The FDIC estimates that the cost to the Deposit Insurance Fund (DIF) will be $5.5 million. PrinsBank’s acquisition of all the deposits was the “least costly” resolution for the FDIC’s DIF compared to all alternatives. Access Bank is the 66th FDIC-insured institution to fail in the nation this year, and the fifth in Minnesota.

Towne Bank of Arizona, Mesa, AZ – Banking Failure #67

Towne Bank of Arizona, Mesa, Arizona, was closed today by the Arizona Department of Financial Institutions, which appointed the Federal Deposit Insurance Corporation (FDIC) as receiver. To protect the depositors, the FDIC entered into a purchase and assumption agreement with Commerce Bank of Arizona, Tucson, Arizona, to assume all of the deposits of Towne Bank of Arizona.

As of March 31, 2010, Towne Bank of Arizona had approximately $120.2 million in total assets and $113.2 million in total deposits. Commerce Bank of Arizona will pay the FDIC a premium of 0.3 percent to assume all of the deposits of Towne Bank of Arizona. In addition to assuming all of the deposits of the failed bank, Commerce Bank of Arizona agreed to purchase essentially all of the assets.

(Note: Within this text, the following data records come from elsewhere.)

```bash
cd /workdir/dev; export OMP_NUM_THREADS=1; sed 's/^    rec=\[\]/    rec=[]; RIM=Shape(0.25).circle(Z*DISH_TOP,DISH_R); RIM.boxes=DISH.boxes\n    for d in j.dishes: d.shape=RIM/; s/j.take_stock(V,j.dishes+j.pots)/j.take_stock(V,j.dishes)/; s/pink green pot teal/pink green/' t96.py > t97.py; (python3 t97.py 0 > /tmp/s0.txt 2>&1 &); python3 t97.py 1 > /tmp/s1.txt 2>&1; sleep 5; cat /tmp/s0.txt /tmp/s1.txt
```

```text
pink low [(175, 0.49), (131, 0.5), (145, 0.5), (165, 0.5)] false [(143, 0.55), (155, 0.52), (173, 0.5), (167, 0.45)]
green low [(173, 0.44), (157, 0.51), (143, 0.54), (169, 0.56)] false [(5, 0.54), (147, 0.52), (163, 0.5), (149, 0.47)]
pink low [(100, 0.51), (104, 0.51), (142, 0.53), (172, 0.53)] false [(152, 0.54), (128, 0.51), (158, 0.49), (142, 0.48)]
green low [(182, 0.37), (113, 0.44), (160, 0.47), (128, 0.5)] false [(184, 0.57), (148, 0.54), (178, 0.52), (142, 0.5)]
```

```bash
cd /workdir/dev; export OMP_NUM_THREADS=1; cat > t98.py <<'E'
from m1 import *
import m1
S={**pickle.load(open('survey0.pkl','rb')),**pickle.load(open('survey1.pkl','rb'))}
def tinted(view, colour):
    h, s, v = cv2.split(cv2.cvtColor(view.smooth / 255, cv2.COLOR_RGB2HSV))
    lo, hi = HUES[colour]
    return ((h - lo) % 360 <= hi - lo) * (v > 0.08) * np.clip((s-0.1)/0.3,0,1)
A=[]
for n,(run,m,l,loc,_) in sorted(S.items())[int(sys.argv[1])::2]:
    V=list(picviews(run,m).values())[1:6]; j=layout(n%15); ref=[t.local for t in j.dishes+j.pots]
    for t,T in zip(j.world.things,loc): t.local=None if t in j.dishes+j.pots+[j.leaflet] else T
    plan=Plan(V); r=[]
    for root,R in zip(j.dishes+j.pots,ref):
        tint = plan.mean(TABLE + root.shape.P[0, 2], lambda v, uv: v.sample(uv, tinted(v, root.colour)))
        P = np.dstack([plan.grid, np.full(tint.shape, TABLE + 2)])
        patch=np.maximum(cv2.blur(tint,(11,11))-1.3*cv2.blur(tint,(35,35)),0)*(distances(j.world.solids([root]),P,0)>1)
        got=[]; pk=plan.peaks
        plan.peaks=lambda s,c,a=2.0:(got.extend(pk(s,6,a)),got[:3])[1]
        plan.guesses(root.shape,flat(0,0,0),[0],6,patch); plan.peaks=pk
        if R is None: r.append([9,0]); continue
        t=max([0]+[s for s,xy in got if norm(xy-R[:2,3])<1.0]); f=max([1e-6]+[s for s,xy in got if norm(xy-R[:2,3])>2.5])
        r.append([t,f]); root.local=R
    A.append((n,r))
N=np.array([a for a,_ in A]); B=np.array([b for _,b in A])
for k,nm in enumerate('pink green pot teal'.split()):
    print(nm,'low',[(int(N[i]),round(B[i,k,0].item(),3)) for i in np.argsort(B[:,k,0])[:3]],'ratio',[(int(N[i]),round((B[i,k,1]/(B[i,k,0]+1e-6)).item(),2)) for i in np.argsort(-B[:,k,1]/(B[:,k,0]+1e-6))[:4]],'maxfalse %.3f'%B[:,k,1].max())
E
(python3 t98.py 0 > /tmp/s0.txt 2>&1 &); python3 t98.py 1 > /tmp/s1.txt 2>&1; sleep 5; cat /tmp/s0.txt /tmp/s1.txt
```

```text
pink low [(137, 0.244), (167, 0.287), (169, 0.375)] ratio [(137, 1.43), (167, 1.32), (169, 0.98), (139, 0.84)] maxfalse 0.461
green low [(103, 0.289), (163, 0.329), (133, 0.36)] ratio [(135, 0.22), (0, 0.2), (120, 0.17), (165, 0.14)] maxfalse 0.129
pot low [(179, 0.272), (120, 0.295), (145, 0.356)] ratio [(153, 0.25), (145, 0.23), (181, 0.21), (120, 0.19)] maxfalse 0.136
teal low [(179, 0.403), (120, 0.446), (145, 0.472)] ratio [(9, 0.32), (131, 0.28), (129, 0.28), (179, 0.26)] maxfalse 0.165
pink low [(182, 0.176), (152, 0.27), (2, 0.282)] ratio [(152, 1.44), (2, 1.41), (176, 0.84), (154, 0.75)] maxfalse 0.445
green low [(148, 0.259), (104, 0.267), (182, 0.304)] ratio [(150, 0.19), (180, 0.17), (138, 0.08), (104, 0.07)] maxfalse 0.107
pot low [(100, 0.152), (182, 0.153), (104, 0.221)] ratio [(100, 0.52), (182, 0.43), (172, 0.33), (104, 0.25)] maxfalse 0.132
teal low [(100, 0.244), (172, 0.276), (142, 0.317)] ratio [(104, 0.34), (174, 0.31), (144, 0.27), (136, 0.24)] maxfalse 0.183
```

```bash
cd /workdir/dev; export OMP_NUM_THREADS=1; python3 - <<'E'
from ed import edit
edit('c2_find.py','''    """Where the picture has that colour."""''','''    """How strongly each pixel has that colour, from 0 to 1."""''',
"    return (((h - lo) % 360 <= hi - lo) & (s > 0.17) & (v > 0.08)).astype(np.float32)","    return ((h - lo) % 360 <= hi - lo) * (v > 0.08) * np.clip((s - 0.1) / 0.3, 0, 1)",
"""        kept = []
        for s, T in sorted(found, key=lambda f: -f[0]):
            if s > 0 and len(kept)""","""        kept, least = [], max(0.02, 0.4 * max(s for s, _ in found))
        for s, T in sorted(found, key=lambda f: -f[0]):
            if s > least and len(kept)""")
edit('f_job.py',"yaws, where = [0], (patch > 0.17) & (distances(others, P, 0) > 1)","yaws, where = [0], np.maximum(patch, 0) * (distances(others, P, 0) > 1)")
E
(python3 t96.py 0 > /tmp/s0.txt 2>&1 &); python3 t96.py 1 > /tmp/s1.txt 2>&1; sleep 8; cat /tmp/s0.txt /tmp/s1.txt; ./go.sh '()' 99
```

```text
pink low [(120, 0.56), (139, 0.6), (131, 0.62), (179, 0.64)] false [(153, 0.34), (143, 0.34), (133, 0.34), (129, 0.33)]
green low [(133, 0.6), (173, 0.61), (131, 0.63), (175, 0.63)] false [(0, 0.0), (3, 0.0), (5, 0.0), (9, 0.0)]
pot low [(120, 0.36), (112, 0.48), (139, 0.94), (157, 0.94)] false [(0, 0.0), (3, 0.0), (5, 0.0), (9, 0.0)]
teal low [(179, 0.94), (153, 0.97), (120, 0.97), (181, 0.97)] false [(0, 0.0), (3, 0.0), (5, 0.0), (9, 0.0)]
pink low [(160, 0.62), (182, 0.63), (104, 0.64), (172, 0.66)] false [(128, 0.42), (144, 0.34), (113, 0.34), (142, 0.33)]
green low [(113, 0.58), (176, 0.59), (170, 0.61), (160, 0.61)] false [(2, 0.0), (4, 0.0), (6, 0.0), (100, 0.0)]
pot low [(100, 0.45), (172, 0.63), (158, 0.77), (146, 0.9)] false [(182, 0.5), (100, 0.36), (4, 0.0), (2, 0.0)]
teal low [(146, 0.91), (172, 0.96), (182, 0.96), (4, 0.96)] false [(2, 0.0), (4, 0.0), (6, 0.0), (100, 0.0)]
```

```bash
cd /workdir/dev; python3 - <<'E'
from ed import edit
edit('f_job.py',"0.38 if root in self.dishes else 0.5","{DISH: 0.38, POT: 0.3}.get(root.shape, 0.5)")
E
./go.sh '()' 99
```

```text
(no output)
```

The FDIC estimates that the cost to the Deposit Insurance Fund (DIF) will be $41.8 million. Commerce Bank of Arizona’s acquisition of all the deposits was the “least costly” resolution for the FDIC’s DIF compared to all alternatives. Towne Bank of Arizona is the 67th FDIC-insured institution to fail in the nation this year, and the second in Arizona.

1st Pacific Bank of California, San Diego, CA  – Banking Failure #68

1st Pacific Bank of California, San Diego, California, was closed today by the California Department of Financial Institutions, which appointed the Federal Deposit Insurance Corporation (FDIC) as receiver. To protect the depositors, the FDIC entered into a purchase and assumption agreement with City National Bank, Los Angeles, California, to assume all of the deposits of 1st Pacific Bank of California.

As of March 31, 2010, 1st Pacific Bank of California had approximately $335.8 million in total assets and $291.2 million in total deposits. City National Bank will pay the FDIC a premium of 1.62 percent to assume all of the deposits of 1st Pacific Bank of California. In addition to assuming all of the deposits of the failed bank, City National Bank agreed to purchase essentially all of the assets.  The FDIC and City National Bank entered into a loss-share transaction on $275.7 million of 1st Pacific Bank of California’s assets.

The FDIC estimates that the cost to the Deposit Insurance Fund (DIF) will be $87.7 million. City National Bank’s acquisition of all the deposits was the “least costly” resolution for the FDIC’s DIF compared to all alternatives. 1st Pacific Bank of California is the 68th FDIC-insured institution to fail in the nation this year, and the fifth in California.